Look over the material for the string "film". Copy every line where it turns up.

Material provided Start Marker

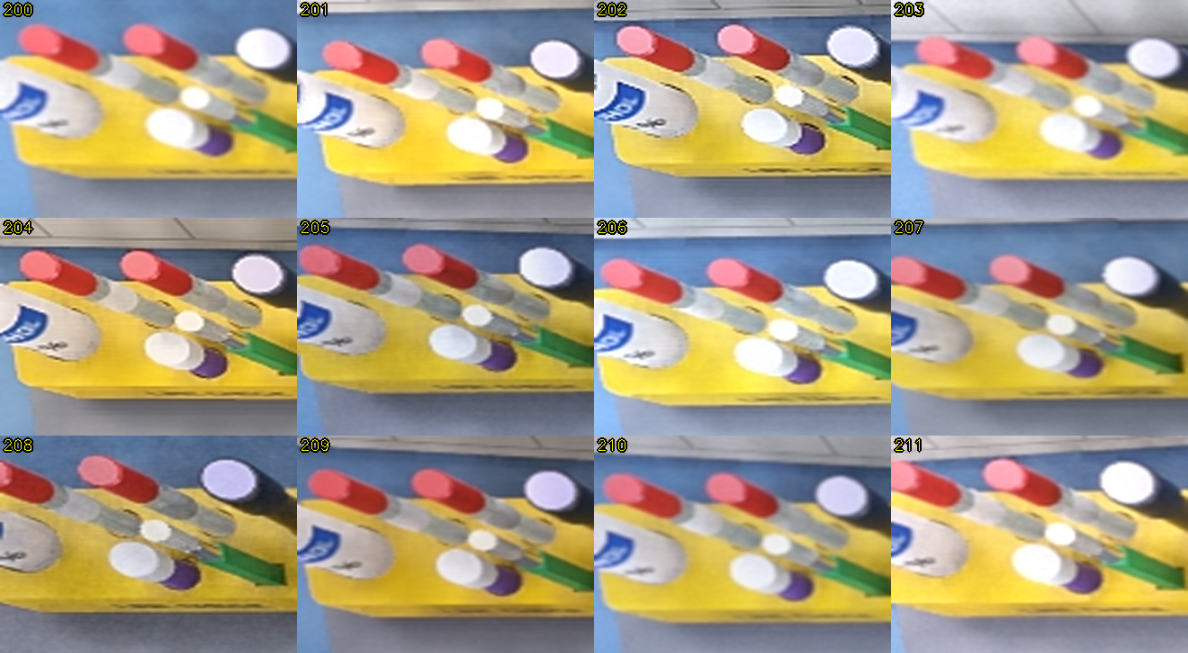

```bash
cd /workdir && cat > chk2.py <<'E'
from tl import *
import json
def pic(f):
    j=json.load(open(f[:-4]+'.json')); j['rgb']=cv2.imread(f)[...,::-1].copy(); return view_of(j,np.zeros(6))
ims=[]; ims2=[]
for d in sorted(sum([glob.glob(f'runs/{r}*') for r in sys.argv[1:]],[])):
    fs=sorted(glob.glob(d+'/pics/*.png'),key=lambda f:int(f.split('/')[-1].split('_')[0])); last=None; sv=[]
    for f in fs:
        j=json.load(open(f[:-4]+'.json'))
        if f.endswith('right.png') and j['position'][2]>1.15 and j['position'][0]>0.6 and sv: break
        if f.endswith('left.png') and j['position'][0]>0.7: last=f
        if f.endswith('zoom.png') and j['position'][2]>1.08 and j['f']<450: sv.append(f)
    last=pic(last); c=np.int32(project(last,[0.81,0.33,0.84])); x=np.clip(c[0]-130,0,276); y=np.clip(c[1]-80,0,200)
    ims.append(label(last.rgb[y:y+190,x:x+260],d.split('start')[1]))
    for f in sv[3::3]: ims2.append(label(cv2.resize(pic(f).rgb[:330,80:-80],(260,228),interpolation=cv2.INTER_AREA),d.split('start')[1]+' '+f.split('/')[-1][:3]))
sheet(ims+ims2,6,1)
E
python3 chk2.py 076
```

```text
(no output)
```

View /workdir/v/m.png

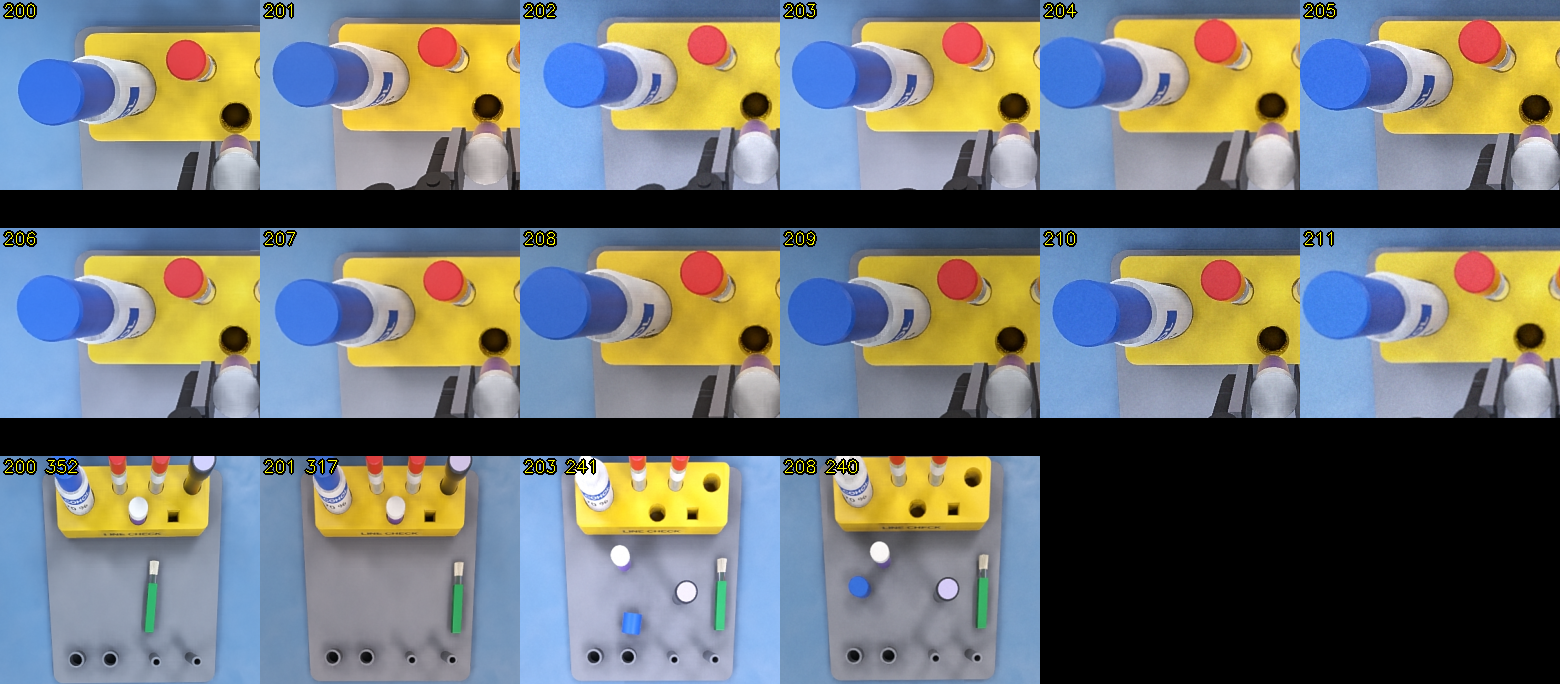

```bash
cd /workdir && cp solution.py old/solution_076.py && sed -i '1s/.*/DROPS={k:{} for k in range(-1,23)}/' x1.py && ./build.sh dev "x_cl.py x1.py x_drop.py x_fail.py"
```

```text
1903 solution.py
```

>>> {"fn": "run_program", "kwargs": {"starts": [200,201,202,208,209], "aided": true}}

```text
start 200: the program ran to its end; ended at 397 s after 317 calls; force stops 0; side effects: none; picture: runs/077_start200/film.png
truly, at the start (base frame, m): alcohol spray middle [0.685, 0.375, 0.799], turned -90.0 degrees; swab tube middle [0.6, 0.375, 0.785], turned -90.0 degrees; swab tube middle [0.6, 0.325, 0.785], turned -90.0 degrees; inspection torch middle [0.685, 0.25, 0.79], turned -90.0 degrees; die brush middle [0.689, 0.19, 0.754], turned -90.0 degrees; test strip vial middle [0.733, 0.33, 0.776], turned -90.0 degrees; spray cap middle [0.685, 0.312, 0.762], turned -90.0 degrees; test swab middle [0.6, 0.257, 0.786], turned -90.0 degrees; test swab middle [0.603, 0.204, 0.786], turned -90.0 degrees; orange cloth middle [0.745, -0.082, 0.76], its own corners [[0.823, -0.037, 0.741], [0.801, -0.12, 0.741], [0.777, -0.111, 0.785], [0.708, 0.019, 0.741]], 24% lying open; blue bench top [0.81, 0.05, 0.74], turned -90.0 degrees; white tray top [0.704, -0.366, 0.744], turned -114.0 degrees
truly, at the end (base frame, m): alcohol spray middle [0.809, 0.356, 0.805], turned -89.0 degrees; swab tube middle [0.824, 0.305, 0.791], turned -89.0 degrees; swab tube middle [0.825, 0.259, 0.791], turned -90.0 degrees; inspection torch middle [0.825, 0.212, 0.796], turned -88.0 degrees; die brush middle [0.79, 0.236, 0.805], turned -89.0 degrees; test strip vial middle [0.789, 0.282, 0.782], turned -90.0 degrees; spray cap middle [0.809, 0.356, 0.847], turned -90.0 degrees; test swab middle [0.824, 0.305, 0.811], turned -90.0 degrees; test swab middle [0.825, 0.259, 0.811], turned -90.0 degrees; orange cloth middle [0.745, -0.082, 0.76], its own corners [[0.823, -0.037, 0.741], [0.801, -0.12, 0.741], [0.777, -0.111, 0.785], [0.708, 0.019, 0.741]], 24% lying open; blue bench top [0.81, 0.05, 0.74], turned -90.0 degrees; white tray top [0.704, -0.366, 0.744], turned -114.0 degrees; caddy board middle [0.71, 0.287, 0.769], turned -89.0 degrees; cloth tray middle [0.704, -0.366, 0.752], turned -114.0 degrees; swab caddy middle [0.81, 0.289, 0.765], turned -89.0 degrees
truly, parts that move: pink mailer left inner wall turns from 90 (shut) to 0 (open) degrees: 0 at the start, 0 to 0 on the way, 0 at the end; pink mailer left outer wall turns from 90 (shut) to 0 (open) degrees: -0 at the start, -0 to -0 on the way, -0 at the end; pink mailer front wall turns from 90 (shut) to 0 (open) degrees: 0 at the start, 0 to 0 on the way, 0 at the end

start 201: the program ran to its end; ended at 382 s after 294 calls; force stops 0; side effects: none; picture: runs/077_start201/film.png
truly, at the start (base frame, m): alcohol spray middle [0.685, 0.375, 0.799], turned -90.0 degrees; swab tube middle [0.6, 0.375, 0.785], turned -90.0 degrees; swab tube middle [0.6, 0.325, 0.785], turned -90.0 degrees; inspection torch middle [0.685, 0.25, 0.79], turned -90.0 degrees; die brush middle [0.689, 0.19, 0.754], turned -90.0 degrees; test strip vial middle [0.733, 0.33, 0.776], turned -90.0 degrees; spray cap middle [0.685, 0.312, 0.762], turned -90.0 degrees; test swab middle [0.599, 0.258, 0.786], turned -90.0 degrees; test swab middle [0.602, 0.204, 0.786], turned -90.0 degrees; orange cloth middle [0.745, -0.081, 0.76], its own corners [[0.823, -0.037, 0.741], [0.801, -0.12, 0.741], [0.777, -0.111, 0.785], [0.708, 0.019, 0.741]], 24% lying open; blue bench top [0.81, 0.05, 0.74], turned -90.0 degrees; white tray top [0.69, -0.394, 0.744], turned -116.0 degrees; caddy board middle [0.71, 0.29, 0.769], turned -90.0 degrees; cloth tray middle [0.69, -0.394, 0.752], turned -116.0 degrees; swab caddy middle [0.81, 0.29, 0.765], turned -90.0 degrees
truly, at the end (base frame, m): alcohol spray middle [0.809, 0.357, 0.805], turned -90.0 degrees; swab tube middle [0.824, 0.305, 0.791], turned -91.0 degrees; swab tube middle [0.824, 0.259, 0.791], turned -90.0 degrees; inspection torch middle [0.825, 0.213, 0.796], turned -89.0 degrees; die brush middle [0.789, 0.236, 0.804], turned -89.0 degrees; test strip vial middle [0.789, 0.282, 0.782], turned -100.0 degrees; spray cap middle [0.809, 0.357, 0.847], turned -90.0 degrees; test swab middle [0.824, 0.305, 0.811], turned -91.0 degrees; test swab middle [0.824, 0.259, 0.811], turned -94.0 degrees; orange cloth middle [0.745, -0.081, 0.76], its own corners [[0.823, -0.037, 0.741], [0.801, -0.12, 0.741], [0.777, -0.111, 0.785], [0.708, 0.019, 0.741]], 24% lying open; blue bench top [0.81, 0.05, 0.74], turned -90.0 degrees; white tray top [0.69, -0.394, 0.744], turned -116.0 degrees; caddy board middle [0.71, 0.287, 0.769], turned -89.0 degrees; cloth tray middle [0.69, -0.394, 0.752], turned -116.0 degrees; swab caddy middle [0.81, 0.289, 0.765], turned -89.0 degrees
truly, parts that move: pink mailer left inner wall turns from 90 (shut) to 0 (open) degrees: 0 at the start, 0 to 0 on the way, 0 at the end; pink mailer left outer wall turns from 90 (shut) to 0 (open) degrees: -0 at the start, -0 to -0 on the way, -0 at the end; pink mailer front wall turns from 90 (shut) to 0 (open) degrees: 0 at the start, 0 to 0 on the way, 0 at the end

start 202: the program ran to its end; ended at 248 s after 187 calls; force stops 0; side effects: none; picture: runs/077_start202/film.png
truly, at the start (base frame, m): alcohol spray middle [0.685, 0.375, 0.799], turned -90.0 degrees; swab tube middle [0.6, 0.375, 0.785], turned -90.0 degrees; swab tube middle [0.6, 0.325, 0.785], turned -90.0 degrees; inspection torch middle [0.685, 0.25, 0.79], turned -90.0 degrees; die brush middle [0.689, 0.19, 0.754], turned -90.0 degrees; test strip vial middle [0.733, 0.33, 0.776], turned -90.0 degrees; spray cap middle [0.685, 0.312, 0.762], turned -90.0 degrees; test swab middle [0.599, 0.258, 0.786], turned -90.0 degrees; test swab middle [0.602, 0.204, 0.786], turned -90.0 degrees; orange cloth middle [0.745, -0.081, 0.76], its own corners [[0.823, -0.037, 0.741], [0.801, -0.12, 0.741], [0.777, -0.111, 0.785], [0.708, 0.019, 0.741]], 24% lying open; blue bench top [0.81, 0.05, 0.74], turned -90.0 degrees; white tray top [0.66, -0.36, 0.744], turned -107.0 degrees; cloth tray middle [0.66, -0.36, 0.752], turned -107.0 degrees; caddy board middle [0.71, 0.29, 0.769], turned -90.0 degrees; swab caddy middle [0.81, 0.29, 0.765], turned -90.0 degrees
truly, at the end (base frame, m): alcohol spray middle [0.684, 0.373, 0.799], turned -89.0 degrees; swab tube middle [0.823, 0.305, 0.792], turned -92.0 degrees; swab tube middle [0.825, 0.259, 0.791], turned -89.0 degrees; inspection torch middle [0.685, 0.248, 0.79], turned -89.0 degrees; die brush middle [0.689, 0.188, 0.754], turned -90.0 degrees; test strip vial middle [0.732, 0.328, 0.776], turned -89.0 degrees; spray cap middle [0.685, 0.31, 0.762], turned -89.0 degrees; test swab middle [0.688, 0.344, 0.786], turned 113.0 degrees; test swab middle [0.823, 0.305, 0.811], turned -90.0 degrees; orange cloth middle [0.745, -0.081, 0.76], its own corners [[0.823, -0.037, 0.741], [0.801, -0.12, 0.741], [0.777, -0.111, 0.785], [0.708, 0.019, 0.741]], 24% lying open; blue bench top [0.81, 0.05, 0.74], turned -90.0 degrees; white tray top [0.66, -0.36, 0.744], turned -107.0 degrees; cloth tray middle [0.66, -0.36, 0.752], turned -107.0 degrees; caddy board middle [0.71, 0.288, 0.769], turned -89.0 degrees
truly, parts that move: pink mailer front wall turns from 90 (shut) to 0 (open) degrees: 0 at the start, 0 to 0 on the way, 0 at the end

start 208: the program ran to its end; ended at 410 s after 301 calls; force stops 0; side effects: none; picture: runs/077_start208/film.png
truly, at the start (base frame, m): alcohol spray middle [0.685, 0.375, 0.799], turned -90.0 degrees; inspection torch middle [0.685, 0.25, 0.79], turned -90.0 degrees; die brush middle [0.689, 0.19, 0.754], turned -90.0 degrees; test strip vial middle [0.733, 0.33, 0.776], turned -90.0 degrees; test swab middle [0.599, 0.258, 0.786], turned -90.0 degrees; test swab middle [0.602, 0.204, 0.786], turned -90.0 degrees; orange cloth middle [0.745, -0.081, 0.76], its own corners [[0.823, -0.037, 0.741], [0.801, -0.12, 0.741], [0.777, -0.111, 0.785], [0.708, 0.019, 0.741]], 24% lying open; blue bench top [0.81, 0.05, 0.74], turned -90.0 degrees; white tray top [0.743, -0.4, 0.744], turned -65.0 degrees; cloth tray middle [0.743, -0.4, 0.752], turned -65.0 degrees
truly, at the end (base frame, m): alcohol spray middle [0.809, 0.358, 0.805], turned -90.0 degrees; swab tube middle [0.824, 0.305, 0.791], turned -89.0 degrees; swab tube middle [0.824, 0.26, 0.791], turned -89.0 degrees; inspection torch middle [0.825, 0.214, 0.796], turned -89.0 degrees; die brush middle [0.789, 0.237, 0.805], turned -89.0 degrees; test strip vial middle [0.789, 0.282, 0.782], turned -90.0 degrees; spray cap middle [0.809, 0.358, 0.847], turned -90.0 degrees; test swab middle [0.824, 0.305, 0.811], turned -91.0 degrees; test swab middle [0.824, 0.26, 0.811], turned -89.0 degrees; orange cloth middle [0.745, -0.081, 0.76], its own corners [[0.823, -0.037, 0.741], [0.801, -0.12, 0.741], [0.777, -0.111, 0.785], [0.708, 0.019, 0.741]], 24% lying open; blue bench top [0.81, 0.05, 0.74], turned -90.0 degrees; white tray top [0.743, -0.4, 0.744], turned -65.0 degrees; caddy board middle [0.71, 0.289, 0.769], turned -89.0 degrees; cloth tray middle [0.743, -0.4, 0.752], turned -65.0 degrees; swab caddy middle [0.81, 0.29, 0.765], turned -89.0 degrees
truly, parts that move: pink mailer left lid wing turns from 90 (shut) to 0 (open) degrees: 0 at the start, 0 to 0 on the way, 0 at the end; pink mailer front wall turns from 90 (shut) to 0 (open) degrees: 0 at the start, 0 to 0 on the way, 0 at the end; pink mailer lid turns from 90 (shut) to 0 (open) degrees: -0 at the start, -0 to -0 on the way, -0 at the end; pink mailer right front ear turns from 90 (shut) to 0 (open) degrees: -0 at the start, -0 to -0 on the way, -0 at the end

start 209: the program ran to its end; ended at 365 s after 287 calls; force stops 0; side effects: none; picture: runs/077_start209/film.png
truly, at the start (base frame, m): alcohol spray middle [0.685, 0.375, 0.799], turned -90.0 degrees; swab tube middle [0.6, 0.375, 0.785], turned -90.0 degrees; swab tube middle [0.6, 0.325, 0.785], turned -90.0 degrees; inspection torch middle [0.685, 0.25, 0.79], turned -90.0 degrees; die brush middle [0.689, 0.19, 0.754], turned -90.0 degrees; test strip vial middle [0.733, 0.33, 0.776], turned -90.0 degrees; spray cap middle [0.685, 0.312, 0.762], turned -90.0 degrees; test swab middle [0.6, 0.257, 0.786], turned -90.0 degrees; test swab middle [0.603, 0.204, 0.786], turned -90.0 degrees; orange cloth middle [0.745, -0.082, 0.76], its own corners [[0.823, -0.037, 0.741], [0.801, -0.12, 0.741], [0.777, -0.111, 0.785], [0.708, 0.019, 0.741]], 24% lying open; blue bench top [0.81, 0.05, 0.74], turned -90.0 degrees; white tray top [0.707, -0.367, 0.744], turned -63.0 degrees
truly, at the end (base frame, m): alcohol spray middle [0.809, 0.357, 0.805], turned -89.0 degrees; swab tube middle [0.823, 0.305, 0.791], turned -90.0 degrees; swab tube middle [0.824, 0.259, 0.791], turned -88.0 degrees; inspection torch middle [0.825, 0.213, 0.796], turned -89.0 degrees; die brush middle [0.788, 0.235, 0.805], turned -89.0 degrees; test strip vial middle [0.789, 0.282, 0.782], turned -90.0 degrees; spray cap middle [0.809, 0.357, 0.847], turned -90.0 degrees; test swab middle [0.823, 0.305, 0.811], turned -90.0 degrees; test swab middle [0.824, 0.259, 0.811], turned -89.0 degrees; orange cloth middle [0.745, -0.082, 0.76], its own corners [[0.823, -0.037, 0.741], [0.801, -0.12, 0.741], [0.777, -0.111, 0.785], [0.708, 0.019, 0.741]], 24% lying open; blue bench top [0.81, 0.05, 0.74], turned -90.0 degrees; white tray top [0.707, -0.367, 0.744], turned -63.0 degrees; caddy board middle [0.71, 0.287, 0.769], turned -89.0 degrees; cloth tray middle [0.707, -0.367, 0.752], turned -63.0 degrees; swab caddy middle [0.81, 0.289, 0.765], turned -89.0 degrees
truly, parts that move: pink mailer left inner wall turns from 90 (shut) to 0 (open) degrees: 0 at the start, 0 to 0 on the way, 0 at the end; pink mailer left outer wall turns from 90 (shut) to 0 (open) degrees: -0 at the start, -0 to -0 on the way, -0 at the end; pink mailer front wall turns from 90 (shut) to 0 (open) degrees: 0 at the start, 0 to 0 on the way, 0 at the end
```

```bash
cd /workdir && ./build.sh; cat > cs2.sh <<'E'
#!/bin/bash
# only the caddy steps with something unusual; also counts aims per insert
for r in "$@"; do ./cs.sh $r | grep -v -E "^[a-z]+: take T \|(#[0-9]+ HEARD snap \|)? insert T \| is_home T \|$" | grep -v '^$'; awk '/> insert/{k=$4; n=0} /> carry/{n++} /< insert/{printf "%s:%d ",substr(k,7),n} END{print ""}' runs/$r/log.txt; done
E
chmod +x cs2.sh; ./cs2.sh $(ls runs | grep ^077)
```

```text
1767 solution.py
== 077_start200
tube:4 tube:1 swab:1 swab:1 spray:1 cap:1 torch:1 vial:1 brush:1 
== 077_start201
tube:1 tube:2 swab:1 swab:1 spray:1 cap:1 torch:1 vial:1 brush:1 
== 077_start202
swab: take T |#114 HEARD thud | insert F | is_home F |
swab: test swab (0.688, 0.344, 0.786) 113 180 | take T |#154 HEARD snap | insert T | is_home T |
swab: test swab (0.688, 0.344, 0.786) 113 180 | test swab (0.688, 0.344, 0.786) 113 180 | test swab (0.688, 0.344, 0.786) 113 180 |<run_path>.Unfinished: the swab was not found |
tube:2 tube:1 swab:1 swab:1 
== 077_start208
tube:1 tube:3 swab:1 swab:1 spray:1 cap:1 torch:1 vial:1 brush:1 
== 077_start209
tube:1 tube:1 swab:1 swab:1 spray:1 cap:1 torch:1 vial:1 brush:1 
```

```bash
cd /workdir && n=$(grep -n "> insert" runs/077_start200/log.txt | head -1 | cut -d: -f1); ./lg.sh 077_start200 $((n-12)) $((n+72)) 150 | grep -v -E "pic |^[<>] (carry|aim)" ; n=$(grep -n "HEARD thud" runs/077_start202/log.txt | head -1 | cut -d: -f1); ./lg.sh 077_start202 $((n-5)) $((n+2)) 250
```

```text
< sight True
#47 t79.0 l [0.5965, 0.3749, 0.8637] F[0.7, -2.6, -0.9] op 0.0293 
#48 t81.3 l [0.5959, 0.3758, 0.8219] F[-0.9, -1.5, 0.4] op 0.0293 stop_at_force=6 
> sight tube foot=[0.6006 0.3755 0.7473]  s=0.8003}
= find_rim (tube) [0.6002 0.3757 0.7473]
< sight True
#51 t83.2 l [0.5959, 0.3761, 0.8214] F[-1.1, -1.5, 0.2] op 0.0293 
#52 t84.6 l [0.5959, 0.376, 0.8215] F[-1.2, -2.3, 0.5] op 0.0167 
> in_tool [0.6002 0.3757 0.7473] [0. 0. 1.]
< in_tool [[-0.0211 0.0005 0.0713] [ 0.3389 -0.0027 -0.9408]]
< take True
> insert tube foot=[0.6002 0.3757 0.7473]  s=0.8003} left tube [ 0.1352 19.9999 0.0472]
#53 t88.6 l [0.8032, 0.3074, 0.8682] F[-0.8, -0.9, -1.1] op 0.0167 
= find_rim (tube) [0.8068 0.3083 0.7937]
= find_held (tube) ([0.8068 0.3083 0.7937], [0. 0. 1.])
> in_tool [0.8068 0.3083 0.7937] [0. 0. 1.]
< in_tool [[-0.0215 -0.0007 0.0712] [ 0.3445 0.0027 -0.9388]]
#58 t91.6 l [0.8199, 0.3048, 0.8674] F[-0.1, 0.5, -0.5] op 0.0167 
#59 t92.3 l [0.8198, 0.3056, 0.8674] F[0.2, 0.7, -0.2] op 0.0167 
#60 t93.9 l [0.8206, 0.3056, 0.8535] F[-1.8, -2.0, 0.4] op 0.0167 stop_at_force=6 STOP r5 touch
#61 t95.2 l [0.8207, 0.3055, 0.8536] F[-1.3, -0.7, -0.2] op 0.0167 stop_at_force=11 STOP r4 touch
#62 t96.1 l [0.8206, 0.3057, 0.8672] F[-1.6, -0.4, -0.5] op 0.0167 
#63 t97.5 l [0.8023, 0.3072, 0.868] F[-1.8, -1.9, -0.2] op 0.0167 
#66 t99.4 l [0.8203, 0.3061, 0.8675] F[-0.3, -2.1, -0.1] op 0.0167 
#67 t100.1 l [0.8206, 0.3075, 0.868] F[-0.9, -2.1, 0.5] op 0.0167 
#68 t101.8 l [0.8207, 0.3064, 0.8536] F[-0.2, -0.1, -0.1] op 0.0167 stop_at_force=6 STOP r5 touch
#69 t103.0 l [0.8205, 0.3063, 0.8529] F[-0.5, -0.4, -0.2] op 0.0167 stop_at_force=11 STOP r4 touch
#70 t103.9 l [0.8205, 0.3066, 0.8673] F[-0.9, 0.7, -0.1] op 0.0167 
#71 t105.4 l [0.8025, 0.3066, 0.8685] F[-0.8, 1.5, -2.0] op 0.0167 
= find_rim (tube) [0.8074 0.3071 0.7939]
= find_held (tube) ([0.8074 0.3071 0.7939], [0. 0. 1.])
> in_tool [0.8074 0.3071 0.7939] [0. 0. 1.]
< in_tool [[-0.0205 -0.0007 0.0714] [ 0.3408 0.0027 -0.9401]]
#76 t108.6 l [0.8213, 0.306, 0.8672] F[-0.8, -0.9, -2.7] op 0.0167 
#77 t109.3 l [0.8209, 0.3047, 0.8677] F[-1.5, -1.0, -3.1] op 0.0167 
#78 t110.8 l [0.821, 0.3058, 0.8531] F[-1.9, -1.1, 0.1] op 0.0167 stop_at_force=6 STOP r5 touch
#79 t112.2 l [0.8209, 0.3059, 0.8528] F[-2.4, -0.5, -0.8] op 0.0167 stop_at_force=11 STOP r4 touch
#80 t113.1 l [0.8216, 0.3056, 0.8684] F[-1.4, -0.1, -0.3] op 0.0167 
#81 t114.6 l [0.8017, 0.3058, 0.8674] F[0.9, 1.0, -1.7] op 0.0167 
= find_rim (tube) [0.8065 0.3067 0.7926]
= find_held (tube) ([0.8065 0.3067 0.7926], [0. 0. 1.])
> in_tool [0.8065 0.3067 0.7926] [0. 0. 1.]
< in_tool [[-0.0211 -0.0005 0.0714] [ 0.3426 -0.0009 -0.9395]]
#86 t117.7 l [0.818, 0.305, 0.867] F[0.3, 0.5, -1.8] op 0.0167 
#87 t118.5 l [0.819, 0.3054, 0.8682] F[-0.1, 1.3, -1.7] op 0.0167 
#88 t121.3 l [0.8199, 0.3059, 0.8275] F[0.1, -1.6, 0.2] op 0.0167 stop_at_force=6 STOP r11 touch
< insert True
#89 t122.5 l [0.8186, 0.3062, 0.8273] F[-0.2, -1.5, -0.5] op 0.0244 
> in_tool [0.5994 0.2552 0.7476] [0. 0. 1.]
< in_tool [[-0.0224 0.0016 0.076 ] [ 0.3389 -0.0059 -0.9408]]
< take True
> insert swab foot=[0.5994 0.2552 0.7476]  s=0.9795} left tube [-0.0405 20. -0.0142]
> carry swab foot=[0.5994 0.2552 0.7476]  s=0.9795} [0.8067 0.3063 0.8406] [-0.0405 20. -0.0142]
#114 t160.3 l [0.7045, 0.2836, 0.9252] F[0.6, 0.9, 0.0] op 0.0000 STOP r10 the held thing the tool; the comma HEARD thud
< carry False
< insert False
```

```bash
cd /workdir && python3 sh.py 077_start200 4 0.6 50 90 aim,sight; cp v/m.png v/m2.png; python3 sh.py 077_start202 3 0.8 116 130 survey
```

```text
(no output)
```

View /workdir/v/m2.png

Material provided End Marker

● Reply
start 200: the program ran to its end; ended at 397 s after 317 calls; force stops 0; side effects: none; picture: runs/077_start200/film.png
start 201: the program ran to its end; ended at 382 s after 294 calls; force stops 0; side effects: none; picture: runs/077_start201/film.png
start 202: the program ran to its end; ended at 248 s after 187 calls; force stops 0; side effects: none; picture: runs/077_start202/film.png
start 208: the program ran to its end; ended at 410 s after 301 calls; force stops 0; side effects: none; picture: runs/077_start208/film.png
start 209: the program ran to its end; ended at 365 s after 287 calls; force stops 0; side effects: none; picture: runs/077_start209/film.png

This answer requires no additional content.